Com a nova institucionalidade, os anos de 1990 serão marcados, no Brasil, por uma generalização do discurso da participação. Os mais diversos atores sociais, tanto no âmbito da sociedade quanto do Estado, reivindicam a participação social, a democracia participativa, o controle social sobre o Estado e a realização de parcerias entre o Estado e a sociedade civil. Trata-se de um cenário de mudanças, característico da própria conjuntura política brasileira, que possibilitou requalificar a temática da participação no que diz respeito ao aprofundamento da democracia, à construção de um novo paradigma às ações coletivas, baseado na categoria da cidadania e ao estabelecimento de novos espaços de discussão, formulação e decisão. No entanto, temas como participação, democracia, controle social e parceria não são conceitos com igual significado para todos os atores sociais, de sorte que essa generalização e disputa de significados colocam a necessidade de refazer inicialmente alguns percursos históricos que construíram conceitos e práticas de participação política no Brasil.
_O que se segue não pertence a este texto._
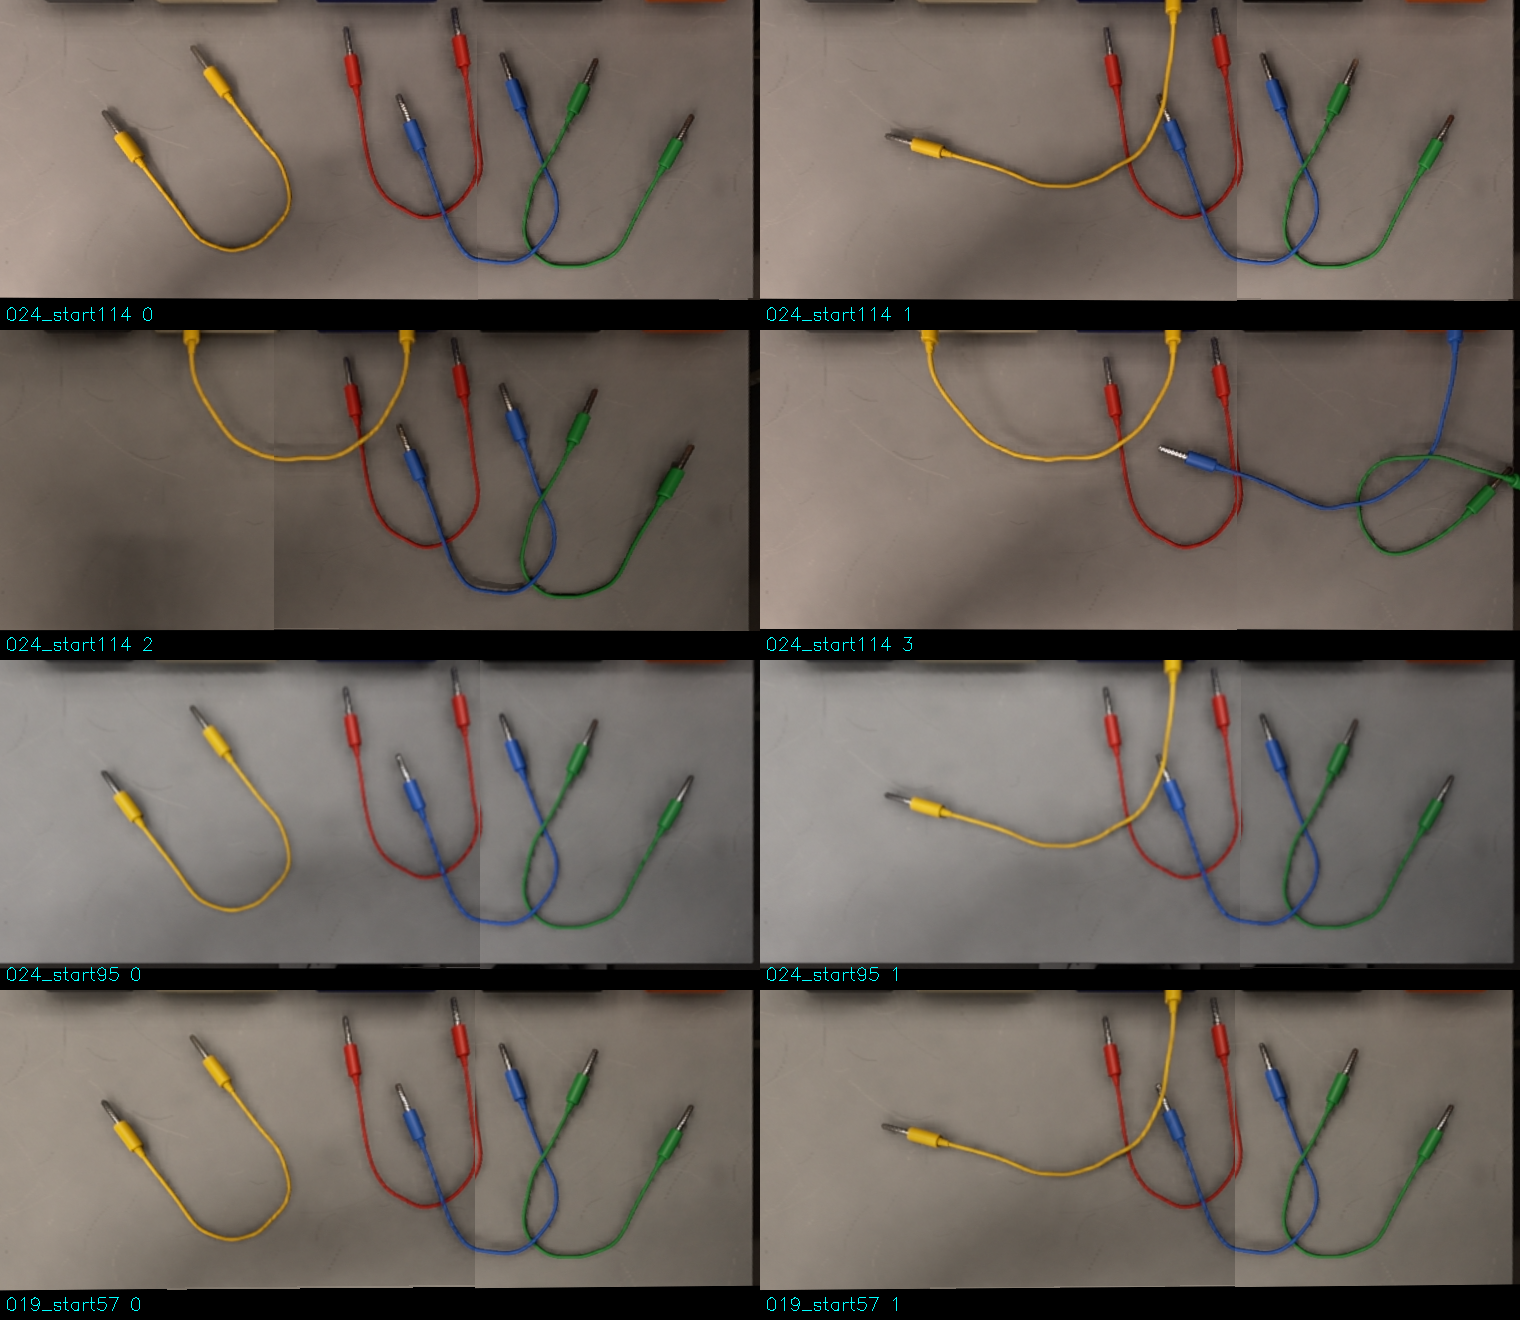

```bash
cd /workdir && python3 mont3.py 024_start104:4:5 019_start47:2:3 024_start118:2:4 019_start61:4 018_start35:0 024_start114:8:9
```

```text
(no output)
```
Pode-se, inicialmente, dizer que a participação democrática nas decisões e ações públicas tem sido duramente conquistada pela sociedade civil por lidar com um Estado tradicionalmente privatista, que sempre manteve relações simbióticas e corporativas com grupos privilegiados. Trata-se, no Brasil, de um Estado com uma história de mistura promíscua entre o público e o privado3, marcada pela exclusão de conquistas sociais e democráticas coletivamente construídas, apesar de os segmentos sociais definirem persistentemente seu lugar como atores nessa história, bem como de suas possibilidades de participar da fixação de seus rumos. Nesta perspectiva, as mobilizações e movimentos sociais que se construíram no contexto sócio-político brasileiro o fizeram como formas de participação política, que se diferenciam segundo as questões reivindicadas, definidas pelas condições concretas de cada época, pela experiência histórica e política dos atores protagonistas e pela maior ou menor abertura dos governantes ao diálogo e à negociação.
Nos anos de 1980, o processo de mobilização social se intensifica e ganha visibilidade ao tentar aglutinar esforços para o estabelecimento da nova ordem democrática no país. Elegem como tema central a ampliação da participação política para os diferentes segmentos sociais organizados em torno de demandas pontuais, mas acenando para o conjunto da sociedade. No campo popular, proliferaram movimentos, associações e federações de moradores, conselhos populares, fóruns e plenárias que punham como utopia a participação na gestão pública (SILVA, 1997).
Há, assim, na década de 1980, uma fase de emergência dos “novos movimentos sociais”, que se organizam como espaços de ação reivindicativa e recusam relações subordinadas, de tutela ou de cooptação, com o Estado, partidos ou outras instituições. Esses novos sujeitos buscam construir uma cultura participativa e autônoma, multiplicando-se por todo o país e constituindo uma vasta teia de organizações populares que se mobilizam em torno da conquista, garantia e ampliação de direitos, alcançando a agenda para a luta contra as mais diversas discriminações (DAGNINO, 1994). A emergência dos chamados novos movimentos sociais, que se pautou pela luta, segundo Arendt (1991), do “direito a ter direitos”, e do direito de participar da sua redefinição e da gestão da sociedade, culminou com o próprio reconhecimento, na Constituição Federal de 1988, denominada de Constituição Cidadã.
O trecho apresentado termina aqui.